Landscape – Body – Dwellling
The exhibition takes its name from Smithson’s notion of the nonsite, the artist’s alternative to orthographic projections, which he lamented could only ever represent three-dimensional spaces in two dimensions. In other words, a nonsite is not a document or a stand-in for the original site so much as it is an access point. Many of the examples in the exhibition act as nonsites; careful to avoid illustration and interpretation, they provide impressions, maps, and remnants to visitors, who might themselves access these sites. This liminal position is found too in the examples where cooperative acts become literal expressions of another kind of threshold: between self and other, author and audience. Amiri and Amina Baraka’s Afrikan Free School (established 1969) in Newark and Nancy Holt’s Stone Ruin Tours (1967–68), these represent instances where participants fulfilled the projects through direct involvement. This positioning is even more pronounced in the examples by George Brecht, Geoffrey Hendricks, Dick Higgins, and Robert Watts, who staged festivals, happenings, and performances throughout the state, namely at Rutgers University and George Segal’s farm in South Brunswick. (The donation of Segal’s archive to Princeton University in 2007–9 was the impetus for the show.)

The exhibition’s catalog makes the distinction between New Jersey as “place-bound site and as a de-located nonsite,” but the latter wins over in the exhibition itself. As its title suggests, this show frames New Jersey itself as a nonsite, leaving one in search of a corresponding site. This reinforces the tendency to consider decentered places always in terms of a center—in this case, New York—rather than as places in their own right.

The exhibition, like the artists therein, “produce[s] and exaggerate[s] this difference,” which is precisely what Marx would have the artist (and in this case, the curator) do: engender moments when we come to understand incursion all the more. But, like the nonsites in the exhibition, New Jersey is more than simply an “other place.” More than just a “non–New York,” New Jersey, as “de-located nonsite,” represents the transitive condition as site itself, one that brings us to terms with two seemingly oppositional landscapes. Neither the artists nor Baum bear a cynical approach to this liminal condition. If anything, the cynicism is directed at New York. Provincial in their own way, gallery-goers in the art world’s major centers are often unwilling to see past nonsites to sites themselves, to sites like those in New Jersey. One finds a kind of Sisyphus-like struggle in works like Michelle Stuart’s Sayreville Quarry History Book (1976).

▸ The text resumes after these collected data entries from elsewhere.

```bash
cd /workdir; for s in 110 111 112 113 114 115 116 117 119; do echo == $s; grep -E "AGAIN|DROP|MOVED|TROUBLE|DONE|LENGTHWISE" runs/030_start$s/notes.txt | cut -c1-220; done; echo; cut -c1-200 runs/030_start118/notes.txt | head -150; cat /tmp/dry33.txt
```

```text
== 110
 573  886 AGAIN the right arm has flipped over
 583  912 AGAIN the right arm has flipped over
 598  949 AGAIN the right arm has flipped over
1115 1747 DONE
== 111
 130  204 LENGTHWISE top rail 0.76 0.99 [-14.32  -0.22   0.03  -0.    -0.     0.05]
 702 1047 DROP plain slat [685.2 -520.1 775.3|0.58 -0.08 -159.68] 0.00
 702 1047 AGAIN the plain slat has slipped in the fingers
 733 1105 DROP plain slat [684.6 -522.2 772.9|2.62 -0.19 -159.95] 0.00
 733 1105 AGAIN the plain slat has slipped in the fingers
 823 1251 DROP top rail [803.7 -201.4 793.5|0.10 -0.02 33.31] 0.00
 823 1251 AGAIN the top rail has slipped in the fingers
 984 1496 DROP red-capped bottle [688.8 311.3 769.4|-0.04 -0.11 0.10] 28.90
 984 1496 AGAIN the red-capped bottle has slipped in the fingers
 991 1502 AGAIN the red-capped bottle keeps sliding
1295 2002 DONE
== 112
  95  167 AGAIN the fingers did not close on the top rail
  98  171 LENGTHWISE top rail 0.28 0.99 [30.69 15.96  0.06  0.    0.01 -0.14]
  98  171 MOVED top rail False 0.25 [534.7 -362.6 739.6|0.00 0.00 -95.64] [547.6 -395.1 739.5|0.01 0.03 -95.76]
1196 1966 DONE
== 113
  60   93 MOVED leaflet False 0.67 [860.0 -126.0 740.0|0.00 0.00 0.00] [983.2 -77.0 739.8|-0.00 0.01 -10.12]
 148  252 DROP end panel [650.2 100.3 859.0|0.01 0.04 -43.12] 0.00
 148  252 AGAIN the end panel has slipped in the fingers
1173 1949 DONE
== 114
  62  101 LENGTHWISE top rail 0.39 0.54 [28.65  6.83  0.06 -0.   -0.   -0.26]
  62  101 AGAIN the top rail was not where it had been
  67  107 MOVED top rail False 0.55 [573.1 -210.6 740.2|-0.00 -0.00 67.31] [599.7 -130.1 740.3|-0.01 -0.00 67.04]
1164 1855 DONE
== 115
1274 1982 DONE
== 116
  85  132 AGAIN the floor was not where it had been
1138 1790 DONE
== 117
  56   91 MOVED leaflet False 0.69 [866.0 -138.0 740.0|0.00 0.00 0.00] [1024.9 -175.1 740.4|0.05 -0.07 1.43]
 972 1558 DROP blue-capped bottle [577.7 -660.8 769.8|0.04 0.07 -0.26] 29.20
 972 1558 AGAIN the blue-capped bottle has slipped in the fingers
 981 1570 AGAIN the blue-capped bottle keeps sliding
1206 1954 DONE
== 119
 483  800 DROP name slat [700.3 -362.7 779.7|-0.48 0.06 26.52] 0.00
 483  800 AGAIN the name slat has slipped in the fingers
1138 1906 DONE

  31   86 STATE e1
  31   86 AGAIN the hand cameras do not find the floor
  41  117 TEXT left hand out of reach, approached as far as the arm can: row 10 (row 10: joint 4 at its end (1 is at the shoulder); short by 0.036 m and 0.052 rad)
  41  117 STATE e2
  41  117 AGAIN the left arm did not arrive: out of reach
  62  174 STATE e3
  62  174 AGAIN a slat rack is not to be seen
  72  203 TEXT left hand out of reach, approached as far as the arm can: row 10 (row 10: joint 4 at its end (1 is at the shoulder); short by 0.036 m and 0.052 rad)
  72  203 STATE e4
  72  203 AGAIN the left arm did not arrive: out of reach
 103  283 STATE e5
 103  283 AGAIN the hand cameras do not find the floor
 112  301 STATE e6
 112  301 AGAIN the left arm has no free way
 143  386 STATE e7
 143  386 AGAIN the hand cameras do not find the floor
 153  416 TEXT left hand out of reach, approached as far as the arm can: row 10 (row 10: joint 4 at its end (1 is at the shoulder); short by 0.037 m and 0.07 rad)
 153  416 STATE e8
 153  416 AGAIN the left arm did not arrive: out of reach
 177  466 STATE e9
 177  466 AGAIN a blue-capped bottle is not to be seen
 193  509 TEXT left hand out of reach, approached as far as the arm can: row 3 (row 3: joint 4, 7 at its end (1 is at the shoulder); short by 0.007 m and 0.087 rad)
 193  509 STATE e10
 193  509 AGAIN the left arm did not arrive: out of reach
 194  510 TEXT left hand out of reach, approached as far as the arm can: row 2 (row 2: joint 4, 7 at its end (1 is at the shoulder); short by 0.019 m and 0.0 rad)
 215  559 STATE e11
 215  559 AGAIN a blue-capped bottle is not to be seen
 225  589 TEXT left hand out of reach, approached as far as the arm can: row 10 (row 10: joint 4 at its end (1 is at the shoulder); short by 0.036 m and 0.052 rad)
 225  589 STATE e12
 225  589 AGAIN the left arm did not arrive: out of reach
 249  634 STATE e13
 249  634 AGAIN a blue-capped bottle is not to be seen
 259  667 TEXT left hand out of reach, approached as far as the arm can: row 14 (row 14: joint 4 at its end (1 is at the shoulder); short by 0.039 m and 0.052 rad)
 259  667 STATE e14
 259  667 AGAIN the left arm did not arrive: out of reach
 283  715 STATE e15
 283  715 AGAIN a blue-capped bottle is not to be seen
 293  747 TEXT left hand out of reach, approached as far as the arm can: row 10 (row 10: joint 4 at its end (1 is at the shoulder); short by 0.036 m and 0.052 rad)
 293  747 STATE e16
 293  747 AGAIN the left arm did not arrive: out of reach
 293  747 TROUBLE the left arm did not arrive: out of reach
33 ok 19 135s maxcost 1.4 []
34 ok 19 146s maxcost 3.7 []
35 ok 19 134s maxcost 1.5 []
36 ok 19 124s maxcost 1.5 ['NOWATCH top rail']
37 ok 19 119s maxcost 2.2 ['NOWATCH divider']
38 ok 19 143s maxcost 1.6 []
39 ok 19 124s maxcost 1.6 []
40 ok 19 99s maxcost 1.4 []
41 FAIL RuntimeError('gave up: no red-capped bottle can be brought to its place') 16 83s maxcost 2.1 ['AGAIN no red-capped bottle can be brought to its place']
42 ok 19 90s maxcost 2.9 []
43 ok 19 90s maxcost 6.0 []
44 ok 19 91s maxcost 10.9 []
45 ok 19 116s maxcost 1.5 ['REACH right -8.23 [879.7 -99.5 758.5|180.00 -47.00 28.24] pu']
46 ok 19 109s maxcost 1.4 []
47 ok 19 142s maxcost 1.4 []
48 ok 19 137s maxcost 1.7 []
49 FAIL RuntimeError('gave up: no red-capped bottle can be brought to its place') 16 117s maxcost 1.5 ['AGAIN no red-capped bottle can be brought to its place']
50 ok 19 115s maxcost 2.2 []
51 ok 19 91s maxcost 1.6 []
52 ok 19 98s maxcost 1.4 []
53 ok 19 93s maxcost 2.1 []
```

Despite her exhaustive collection of photographs and samples from the site, she is not nostalgic for Sayreville so much as driven to create some bridge between gallery-goers and the sites she knows they will not visit. The same cannot be said of this showing; visitors leave New Jersey as Non-site eyes open and excited to tour the state’s wealth of uncanny places.

New Jersey as Non-site too is a nonsite, maximizing the periphery as a place where we can perhaps more lucidly see the relationship between centers and noncenters. The exhibition showcases the role of Rutgers and Douglass Colleges in this regard, but the same can also be said about the work of Princeton University Art Museum and university galleries and museums more broadly, from the Miriam and Ira D. Wallach Art Gallery at Columbia University to the Smart Museum of Art at the University of Chicago, which have staged some of the most rigorous and timely exhibitions on related themes in recent years.